Jesus has teeth!


Mark 1:21-28

Jesus visits the Synagogue and heals a man with an “unclean spirit”

Jesus and his followers went into Capernaum. Immediately on the Sabbath Jesus entered the synagogue and started teaching.  The people were amazed by his teaching, for he was teaching them with authority, not like the legal experts. Suddenly, there in the synagogue, a person with an evil spirit screamed, “What have you to do with us, Jesus of Nazareth? Have you come to destroy us? I know who you are. You are the holy one from God.”  “Silence!” Jesus said, speaking harshly to the demon. “Come out of him!”  The unclean spirit shook him and screamed, then it came out.  Everyone was shaken and questioned among themselves, “What’s this? A new teaching with authority! (CEB)

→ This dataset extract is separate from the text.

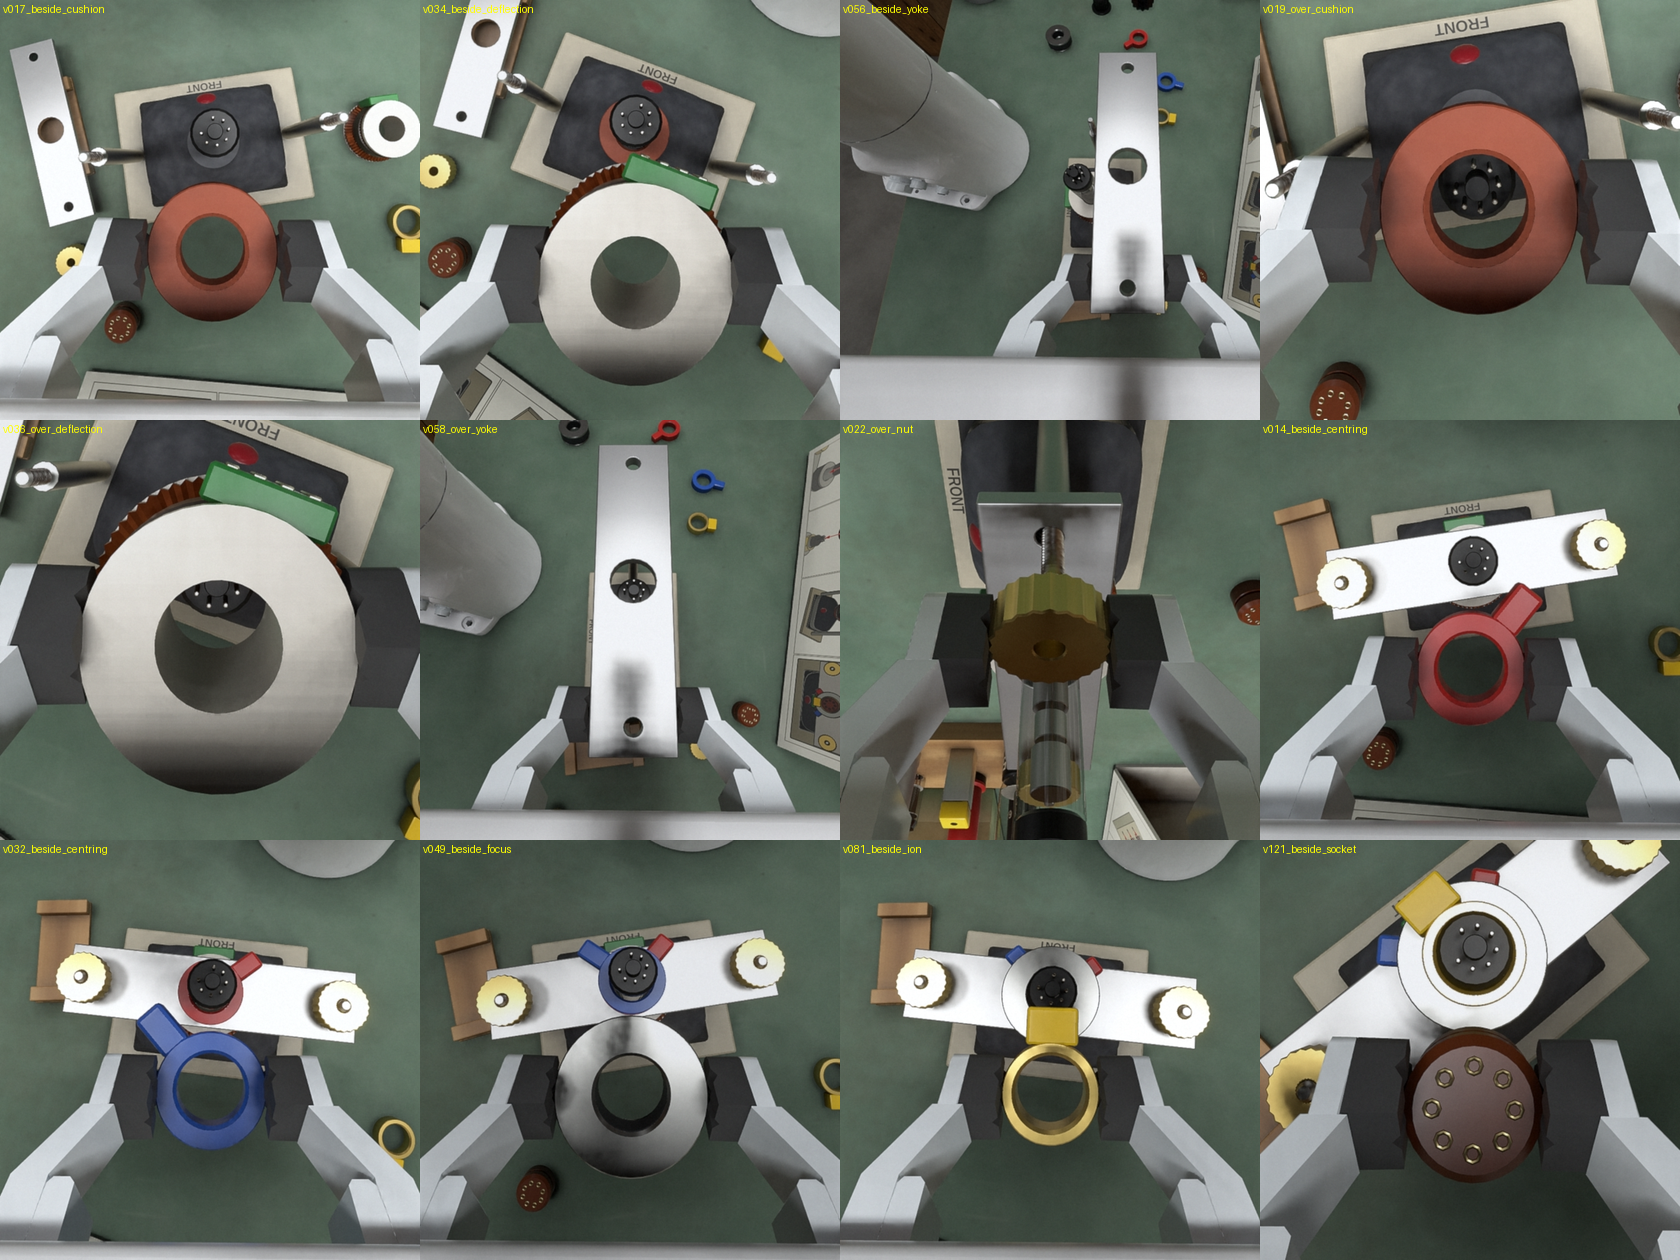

If you look up the word “authority” you will find suggested synonyms as follows: power, jurisdiction, command, control, mastery, charge, dominance, dominion, rule, sovereignty, ascendancy, supremacy, domination; influence, sway, the upper hand, leverage, hold, grip; (informal) clout, pull, muscle, teeth;

You might make a case for some of those when applied to Jesus – I quite like “Jesus has teeth!” – but I think there are probably better ways of saying what they were getting at.

I don’t often resort to Greek, but we’re all grown-ups, so here goes…  the Greek used here in Mark’s Gospel is “ἐξουσίαν”.  Greek scholars even wiser than me tell me that a good way of translating this in this context would be “being free from the need for external approval.”

How do the synagogue attendees see this in Jesus?

I’m going to have a guess…  well – two guesses:

  1. Because (as Jesus tells us elsewhere) he has been given all authority in heaven and on earth – so he oozes it – it leaks out of his very being!  He also gives this oozing authority to his disciples (“And he called the twelve together and gave them power and authority over all demons and to cure diseases – Luke 9:1)  Maybe this kind of “authority” – we might call it spiritual charisma? – comes from our closeness to the source of all authority, in other words, from the quality of our discipleship.

  2. Because Jesus’ words and preaching and teaching MATCH his living.  He is the real deal.  We might use words like “integrity”, “authenticity” and “genuine” to describe the same kind of attribute today.

Despite the dramatic nature of this incident in Mark’s Gospel, I suspect that the kind of authority Jesus has – and the kind of authority we can speak with is not (like the synonym list) heavily weighted towards power and dominance, it could be a gently-spoken authority.  People who I consider to have this Jesus-flavoured “authority” are most often not dominant at all…  Jesus, after all, took a towel and washed their feet.

The person who rarely pushes herself to the front to be heard, who says little – but when she does speak it’s because she has something worth saying… people stop to listen.

The person who speaks gently and honestly and whose words have already been spoken 100 times in the way he lives his life and models the Gospel…

so, yet again, the gospel challenges me – because that rarely describes me!